Unique from any other business structure, corporations are the only type responsible for paying their own income taxes.

With this being true, how does it work, and how do business owners ever profit from structuring as a corporation?

To answer these, you must first understand the different types of corporations and their tax structure.

C-Corporation vs. S-Corporation

A C-Corporation is what most people think of when they think of a typical, big corporation.

It’s the type of corporation you receive when you initially form it without supplying additional documents.

On the other hand, business owners can file an election with the IRS after forming their corporation to classify as an S-Corporation.

The deadline to file an election with the IRS is two months and 15 days after forming the company, or the beginning of the tax year in which you wish to elect S-Corporation status.

Companies with fewer than 100 shareholders and one class of stock are more likely to choose S-Corporation status.

In short, A C-Corporation would be your larger corporation, whereas an S-Corporation would be your smaller, less-developed corporation, pending the owner elected for that status.

C-Corporation Taxes

C-Corporations are taxed based on their profits, just like individuals.

After deducting business expenses and paying out any owed money to shareholders, they must report any profit they earn.

Additionally, they can deduct any business expenses on their tax return, including employee salaries, employee benefits, supplies, advertising, operations, etc.

Before calculating their corporate tax, a business owner must deduct these expenses. Estimated taxes get filed quarterly based on these expenditures.

Corporations are responsible for filing IRS Form 1120 and paying the corporate income tax rate on any profits.

If the corporation owes taxes, it must estimate the total amount due and make quarterly payments, due no later than the 15th day of the 4th, 6th, 9th, and 12th months of their tax year.

To make matters simple, if you follow the calendar year for your tax year, your tax payments would be due on the 15th day of April, June, September, and December.

Double Taxation

One of business owners’ most common complaints about the C-Corporation structure is the double taxation on profits.

As the owner, you pay taxes on the net profits and then distribute dividends to the shareholders, who also must pay income taxes on this amount again.

The smaller C-Corporations avoid double taxation by not paying dividends to shareholders and paying them tax-deductible salaries and bonuses instead.

Corporation Tax Rates

C-Corporations get taxed on income earned worldwide, not just income earned in the United States.

At the federal level, tax rates for C-Corporations were up to 35%, and state and local taxes increased the marginal tax rate to up to 39% before the Tax Cuts and Jobs Act (TCJA) passed in 2017.

However, the tax rate for most U.S. C-Corporations ranged from 12% to 28%.

Signed into law in December of 2017, the TCJA significantly lowered the corporate income tax rate to 21%.

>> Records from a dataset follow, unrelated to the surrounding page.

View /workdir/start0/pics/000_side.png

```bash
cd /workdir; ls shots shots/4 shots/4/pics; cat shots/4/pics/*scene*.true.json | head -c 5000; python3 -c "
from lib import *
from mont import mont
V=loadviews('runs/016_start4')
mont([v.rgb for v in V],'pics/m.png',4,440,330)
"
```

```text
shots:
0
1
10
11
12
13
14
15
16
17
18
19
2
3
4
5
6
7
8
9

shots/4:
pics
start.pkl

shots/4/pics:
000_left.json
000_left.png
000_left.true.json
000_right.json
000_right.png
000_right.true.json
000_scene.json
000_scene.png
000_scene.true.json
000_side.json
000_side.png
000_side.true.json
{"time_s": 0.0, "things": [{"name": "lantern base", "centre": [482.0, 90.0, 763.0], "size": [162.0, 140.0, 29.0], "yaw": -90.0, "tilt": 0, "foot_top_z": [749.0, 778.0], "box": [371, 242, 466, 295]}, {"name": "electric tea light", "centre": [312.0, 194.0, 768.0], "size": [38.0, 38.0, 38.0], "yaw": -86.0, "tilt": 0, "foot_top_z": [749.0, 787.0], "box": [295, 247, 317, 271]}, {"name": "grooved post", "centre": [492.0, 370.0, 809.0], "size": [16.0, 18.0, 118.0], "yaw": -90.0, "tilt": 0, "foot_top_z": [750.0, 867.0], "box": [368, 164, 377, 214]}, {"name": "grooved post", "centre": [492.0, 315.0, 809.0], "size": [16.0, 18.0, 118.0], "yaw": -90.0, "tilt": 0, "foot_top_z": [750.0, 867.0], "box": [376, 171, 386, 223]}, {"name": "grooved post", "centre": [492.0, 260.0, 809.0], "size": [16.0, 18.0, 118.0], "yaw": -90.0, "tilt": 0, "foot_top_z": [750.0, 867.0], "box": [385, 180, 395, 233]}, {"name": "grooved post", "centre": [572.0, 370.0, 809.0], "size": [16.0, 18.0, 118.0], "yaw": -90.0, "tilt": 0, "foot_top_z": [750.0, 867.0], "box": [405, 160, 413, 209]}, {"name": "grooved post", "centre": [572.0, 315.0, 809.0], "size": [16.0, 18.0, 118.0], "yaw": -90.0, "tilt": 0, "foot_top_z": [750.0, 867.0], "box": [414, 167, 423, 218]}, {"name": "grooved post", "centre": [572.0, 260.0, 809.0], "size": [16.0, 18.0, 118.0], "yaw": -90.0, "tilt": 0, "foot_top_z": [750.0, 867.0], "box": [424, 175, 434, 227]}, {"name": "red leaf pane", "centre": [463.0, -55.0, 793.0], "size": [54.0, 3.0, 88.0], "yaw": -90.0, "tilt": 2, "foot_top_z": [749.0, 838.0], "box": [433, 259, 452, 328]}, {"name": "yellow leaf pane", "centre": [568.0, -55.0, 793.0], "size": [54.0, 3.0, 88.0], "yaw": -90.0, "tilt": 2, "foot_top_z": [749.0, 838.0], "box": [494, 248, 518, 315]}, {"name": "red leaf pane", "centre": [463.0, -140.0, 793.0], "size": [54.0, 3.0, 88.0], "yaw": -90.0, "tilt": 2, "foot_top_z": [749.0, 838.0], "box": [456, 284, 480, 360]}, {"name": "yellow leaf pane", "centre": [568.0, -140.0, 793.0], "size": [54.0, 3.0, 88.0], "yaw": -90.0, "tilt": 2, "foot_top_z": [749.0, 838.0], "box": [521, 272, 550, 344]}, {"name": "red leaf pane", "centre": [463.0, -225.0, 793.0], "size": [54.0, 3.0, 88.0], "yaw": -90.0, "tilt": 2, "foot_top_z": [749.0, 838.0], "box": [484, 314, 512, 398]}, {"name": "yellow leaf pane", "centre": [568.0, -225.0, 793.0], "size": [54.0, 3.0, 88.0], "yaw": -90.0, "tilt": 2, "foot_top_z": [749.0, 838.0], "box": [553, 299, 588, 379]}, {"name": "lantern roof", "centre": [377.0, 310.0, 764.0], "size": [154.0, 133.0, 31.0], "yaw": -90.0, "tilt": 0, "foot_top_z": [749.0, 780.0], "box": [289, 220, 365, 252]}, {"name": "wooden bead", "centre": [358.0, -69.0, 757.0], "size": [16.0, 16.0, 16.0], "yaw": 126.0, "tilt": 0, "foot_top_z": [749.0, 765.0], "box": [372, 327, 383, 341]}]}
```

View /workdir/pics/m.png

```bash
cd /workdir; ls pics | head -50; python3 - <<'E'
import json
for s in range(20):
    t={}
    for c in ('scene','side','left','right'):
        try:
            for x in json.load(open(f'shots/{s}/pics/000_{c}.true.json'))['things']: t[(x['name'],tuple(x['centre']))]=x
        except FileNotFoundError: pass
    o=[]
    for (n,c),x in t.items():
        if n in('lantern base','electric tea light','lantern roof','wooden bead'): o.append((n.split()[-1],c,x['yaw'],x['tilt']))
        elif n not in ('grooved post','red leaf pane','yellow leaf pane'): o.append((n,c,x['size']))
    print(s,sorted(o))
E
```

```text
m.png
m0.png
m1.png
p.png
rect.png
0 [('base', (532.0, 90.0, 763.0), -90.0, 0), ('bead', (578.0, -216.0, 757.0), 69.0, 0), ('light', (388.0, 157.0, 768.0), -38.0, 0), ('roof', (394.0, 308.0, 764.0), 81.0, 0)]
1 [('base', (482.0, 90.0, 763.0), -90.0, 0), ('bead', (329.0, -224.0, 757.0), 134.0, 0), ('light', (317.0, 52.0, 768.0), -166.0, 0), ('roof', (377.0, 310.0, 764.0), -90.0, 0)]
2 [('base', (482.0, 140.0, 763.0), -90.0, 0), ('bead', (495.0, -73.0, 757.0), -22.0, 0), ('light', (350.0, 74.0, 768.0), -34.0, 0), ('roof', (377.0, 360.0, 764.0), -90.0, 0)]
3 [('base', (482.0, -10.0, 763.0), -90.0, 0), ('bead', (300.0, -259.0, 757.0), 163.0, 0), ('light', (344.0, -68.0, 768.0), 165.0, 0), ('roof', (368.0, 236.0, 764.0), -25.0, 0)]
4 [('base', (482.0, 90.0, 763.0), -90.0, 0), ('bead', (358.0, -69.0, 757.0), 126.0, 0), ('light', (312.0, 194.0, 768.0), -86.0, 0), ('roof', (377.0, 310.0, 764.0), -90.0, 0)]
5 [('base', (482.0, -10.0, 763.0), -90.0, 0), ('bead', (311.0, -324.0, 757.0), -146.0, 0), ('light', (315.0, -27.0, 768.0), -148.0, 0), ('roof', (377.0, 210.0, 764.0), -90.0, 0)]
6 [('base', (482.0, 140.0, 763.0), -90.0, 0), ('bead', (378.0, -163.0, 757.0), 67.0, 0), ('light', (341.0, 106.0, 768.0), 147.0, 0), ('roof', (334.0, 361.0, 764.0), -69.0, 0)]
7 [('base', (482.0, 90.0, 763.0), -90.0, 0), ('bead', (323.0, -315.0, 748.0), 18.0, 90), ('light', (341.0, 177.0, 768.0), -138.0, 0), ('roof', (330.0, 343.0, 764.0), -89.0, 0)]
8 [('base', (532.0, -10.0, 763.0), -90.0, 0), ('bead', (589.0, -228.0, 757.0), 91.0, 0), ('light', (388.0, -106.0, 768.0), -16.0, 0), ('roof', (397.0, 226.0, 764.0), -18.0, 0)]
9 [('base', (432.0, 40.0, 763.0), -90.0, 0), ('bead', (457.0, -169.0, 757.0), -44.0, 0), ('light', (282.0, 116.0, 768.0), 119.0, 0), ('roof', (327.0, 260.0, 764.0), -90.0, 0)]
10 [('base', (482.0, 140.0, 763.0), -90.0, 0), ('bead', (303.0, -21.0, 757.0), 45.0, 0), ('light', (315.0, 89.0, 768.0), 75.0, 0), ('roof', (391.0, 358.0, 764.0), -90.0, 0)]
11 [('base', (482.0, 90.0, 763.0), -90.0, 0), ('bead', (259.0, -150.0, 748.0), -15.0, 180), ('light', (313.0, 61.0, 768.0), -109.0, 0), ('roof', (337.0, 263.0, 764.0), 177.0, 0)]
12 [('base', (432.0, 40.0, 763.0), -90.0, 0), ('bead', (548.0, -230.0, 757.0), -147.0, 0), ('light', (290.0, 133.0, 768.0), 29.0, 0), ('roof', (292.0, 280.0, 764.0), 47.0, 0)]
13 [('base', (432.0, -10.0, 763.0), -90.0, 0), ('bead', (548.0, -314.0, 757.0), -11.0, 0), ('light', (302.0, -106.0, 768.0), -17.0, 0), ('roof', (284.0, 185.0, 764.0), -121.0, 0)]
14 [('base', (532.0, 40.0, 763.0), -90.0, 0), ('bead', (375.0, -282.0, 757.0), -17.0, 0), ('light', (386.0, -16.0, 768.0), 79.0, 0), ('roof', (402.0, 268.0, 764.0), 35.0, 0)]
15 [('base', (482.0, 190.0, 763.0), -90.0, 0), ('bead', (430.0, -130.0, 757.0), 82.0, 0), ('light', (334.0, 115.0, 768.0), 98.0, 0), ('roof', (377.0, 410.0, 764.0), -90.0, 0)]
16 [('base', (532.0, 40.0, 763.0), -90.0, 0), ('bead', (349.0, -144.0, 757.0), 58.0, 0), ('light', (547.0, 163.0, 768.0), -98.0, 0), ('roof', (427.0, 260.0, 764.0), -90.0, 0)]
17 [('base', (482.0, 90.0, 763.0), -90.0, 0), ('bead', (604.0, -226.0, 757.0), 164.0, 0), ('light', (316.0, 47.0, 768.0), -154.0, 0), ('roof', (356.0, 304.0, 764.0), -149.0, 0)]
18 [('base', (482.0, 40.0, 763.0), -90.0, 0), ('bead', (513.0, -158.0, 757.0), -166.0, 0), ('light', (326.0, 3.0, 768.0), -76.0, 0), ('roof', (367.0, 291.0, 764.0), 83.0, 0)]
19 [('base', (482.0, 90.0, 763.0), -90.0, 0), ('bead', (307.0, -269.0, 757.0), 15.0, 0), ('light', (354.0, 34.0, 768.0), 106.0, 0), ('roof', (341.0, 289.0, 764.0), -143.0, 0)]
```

Because a graduated scale previously determined tax rate, some large corporations now had lower taxes to pay, while others with smaller revenues had higher taxes to pay.

Retained Earnings

Retained earnings are any taxable profits kept in the company at the end of the year to cover the expenses or expansion of the company.

By keeping some of the profits in the company at the end of the year, business owners can secure a lower tax rate on those profits.

However, this does not apply to professional corporations since they get taxed at a flat tax rate of 35%.

Additionally, there is a limit to how much of your profits you can keep within the company. The IRS will allow you to keep a total of $250,000 at any given time without facing any tax penalties.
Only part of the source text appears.